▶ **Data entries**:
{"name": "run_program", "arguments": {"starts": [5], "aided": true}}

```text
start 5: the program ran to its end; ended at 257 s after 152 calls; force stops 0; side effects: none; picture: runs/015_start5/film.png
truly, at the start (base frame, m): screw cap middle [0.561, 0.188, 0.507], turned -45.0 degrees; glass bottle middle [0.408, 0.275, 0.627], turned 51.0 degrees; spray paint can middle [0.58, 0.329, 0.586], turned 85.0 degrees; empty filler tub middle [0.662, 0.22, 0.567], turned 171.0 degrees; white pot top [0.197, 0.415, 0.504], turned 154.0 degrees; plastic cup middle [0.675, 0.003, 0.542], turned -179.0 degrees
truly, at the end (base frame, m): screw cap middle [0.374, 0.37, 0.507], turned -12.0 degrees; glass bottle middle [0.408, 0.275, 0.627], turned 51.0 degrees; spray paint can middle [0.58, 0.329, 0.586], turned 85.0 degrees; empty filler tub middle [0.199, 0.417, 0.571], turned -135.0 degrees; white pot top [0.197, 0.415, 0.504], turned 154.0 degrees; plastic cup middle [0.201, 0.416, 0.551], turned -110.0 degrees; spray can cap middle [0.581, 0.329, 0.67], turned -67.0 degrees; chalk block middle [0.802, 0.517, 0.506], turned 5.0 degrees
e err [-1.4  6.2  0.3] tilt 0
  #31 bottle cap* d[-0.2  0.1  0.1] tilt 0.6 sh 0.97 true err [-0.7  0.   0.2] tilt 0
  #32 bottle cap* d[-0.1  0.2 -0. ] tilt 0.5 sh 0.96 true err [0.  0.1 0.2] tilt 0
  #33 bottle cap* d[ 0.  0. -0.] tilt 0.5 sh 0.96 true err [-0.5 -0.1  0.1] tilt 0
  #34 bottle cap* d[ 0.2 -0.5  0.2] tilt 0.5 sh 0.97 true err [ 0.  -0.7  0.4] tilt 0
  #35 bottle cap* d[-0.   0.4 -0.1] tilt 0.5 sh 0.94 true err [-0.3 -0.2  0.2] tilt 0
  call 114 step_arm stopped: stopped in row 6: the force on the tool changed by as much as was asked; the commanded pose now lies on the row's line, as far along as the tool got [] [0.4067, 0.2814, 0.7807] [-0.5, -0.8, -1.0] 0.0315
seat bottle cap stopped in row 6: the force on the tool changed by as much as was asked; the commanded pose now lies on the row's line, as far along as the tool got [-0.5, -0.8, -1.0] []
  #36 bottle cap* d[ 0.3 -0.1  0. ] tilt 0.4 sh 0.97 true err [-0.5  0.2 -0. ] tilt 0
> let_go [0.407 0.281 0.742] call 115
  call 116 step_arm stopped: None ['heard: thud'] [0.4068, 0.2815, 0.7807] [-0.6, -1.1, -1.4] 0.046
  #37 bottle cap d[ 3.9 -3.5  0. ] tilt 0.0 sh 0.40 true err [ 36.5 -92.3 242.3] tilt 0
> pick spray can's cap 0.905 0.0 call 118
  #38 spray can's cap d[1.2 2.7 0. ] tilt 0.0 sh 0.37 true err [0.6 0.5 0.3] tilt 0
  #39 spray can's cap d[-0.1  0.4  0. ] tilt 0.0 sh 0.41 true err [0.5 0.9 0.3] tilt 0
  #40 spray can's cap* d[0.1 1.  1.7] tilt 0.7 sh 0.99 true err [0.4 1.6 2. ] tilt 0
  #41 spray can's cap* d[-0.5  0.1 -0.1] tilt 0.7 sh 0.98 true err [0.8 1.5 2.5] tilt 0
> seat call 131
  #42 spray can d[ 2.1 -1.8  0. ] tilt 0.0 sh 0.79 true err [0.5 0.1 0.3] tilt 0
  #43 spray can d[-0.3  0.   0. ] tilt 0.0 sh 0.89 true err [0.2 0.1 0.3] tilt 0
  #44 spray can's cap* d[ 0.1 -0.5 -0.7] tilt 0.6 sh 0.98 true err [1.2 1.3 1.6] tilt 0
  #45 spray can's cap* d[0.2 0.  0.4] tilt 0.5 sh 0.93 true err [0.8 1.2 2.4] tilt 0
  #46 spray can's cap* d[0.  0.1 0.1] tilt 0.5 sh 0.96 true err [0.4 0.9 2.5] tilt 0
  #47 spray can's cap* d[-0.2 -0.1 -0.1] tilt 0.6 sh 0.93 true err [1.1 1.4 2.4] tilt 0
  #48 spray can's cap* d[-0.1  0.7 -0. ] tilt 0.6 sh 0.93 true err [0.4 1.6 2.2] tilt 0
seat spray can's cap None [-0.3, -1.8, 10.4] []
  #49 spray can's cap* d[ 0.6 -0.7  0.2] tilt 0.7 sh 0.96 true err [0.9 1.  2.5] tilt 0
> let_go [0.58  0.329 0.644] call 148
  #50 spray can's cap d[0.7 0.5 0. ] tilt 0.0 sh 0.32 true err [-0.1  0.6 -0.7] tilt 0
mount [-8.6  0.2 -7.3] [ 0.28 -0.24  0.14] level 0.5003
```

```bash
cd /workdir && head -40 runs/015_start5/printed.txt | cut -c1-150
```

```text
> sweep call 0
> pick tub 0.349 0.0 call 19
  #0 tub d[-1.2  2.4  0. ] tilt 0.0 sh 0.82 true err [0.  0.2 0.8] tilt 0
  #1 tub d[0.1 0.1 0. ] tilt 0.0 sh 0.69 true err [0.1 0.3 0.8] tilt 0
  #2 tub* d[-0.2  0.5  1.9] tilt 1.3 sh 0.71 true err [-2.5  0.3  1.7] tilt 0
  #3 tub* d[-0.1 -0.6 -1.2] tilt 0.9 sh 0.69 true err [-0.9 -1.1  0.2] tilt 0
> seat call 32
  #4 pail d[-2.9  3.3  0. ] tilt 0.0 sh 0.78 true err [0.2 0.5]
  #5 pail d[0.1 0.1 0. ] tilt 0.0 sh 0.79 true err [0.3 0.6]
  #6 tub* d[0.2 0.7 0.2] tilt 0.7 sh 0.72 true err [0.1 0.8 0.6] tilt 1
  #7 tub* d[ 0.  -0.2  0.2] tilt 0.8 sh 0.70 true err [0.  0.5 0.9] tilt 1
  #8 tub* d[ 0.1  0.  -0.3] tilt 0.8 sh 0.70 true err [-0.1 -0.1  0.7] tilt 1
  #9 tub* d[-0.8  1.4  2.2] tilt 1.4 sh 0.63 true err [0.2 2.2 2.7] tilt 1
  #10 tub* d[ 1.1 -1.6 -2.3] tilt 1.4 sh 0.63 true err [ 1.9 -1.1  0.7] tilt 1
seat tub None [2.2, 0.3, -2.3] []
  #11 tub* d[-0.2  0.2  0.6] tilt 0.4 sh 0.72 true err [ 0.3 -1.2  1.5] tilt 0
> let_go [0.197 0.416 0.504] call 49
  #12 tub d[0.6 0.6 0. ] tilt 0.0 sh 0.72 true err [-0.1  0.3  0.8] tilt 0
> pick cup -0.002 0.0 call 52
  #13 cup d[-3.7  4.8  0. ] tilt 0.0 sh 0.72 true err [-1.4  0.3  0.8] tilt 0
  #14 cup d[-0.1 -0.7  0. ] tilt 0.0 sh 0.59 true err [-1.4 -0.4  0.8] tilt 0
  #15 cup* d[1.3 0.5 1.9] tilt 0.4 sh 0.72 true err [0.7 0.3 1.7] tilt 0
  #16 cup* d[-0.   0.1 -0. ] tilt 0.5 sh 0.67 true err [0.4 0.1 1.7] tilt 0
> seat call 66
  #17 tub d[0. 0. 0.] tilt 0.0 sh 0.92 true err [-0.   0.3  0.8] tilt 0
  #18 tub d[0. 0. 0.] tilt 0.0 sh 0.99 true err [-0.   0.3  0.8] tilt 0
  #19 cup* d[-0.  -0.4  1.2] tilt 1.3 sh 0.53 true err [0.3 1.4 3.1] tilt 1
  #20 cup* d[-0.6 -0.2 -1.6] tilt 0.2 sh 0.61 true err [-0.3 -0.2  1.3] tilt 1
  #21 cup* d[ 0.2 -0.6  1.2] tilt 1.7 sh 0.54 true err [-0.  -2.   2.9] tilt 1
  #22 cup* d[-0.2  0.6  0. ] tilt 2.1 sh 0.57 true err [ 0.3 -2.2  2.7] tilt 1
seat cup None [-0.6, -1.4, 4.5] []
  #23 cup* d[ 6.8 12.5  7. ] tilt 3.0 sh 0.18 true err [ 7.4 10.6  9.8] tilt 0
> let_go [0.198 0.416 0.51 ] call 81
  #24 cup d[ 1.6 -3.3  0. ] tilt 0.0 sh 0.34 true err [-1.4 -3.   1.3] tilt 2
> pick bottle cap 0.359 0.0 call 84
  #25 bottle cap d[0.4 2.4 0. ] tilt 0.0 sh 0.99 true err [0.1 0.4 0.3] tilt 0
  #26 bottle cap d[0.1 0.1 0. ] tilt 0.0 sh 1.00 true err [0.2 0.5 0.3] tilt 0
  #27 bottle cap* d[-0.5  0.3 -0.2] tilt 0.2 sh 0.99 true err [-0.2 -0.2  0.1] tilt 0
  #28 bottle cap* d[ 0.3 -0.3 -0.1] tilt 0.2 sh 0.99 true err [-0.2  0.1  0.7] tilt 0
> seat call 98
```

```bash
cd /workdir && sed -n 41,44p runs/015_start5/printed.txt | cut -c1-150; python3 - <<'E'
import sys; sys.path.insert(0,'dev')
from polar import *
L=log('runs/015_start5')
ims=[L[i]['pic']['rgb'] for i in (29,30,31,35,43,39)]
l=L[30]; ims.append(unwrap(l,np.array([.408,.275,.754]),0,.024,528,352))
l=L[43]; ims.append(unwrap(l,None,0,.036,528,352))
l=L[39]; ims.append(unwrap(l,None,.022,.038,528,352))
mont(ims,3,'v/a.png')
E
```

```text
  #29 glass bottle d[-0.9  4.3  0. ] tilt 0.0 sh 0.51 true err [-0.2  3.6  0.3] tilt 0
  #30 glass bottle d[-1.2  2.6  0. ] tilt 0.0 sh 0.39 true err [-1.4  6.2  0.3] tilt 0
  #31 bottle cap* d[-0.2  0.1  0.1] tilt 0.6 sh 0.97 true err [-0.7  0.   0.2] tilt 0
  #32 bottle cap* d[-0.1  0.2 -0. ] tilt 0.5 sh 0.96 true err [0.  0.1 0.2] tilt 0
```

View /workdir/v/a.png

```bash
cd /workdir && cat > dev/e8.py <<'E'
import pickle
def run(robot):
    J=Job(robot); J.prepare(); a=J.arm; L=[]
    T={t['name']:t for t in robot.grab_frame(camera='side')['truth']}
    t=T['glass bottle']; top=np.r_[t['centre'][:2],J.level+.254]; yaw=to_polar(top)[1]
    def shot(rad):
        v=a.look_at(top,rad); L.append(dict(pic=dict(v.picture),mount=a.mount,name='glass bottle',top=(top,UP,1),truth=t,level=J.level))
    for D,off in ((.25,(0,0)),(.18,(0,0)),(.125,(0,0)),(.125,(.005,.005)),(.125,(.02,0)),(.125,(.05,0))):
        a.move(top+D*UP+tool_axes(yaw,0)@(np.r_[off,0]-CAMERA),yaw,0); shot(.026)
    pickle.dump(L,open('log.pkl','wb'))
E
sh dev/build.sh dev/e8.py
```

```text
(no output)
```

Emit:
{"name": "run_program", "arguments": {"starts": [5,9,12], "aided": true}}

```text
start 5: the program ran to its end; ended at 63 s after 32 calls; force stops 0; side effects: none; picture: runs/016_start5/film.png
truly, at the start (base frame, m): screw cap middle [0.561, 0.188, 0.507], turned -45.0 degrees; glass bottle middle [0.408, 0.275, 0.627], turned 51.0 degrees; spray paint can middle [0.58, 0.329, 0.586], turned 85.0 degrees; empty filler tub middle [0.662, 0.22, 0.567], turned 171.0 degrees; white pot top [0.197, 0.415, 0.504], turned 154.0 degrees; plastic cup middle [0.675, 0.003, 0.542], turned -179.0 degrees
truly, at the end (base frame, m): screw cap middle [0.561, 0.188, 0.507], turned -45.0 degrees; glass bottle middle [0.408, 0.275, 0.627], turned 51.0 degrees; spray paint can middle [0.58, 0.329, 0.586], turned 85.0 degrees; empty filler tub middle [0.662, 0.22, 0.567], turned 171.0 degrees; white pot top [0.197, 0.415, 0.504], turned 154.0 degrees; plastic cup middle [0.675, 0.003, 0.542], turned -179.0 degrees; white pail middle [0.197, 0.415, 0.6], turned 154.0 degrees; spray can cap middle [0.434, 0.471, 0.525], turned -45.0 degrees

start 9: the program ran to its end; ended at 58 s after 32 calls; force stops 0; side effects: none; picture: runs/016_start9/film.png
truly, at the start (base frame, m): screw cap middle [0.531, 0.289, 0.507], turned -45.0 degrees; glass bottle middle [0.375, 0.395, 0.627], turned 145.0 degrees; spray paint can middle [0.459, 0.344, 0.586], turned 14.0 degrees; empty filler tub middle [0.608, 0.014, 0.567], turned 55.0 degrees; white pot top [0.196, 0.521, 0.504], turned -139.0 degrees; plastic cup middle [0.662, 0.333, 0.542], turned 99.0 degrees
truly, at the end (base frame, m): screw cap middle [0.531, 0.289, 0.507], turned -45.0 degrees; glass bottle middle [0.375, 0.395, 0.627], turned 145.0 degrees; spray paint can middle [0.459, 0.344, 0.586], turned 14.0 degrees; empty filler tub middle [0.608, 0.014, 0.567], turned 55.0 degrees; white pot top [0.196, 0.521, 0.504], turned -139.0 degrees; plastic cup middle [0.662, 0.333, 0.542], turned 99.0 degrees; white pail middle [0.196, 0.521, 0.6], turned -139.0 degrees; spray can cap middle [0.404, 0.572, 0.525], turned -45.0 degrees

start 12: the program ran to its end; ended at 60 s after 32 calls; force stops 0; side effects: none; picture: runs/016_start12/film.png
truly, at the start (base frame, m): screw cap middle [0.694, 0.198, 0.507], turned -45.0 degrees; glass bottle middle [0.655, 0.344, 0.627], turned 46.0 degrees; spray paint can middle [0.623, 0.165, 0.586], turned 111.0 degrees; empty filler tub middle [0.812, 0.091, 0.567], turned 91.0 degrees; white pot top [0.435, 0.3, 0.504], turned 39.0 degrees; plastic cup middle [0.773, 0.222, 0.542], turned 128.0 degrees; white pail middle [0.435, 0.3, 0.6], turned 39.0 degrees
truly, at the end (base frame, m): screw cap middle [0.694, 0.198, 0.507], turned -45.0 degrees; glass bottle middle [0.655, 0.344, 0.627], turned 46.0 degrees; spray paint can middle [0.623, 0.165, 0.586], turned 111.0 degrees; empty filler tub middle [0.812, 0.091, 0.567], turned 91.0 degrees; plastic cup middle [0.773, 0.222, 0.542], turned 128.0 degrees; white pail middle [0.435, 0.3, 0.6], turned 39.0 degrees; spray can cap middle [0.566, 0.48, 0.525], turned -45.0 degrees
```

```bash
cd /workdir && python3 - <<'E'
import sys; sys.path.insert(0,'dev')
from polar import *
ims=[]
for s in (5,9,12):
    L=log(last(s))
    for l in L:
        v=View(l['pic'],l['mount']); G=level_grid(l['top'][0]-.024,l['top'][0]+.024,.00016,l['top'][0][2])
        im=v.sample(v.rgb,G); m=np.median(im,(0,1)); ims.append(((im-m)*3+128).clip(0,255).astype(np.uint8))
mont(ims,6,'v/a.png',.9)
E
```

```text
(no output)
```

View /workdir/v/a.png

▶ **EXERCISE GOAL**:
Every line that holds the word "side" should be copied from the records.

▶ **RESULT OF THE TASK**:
start 5: the program ran to its end; ended at 257 s after 152 calls; force stops 0; side effects: none; picture: runs/015_start5/film.png
    T={t['name']:t for t in robot.grab_frame(camera='side')['truth']}
start 5: the program ran to its end; ended at 63 s after 32 calls; force stops 0; side effects: none; picture: runs/016_start5/film.png
start 9: the program ran to its end; ended at 58 s after 32 calls; force stops 0; side effects: none; picture: runs/016_start9/film.png
start 12: the program ran to its end; ended at 60 s after 32 calls; force stops 0; side effects: none; picture: runs/016_start12/film.png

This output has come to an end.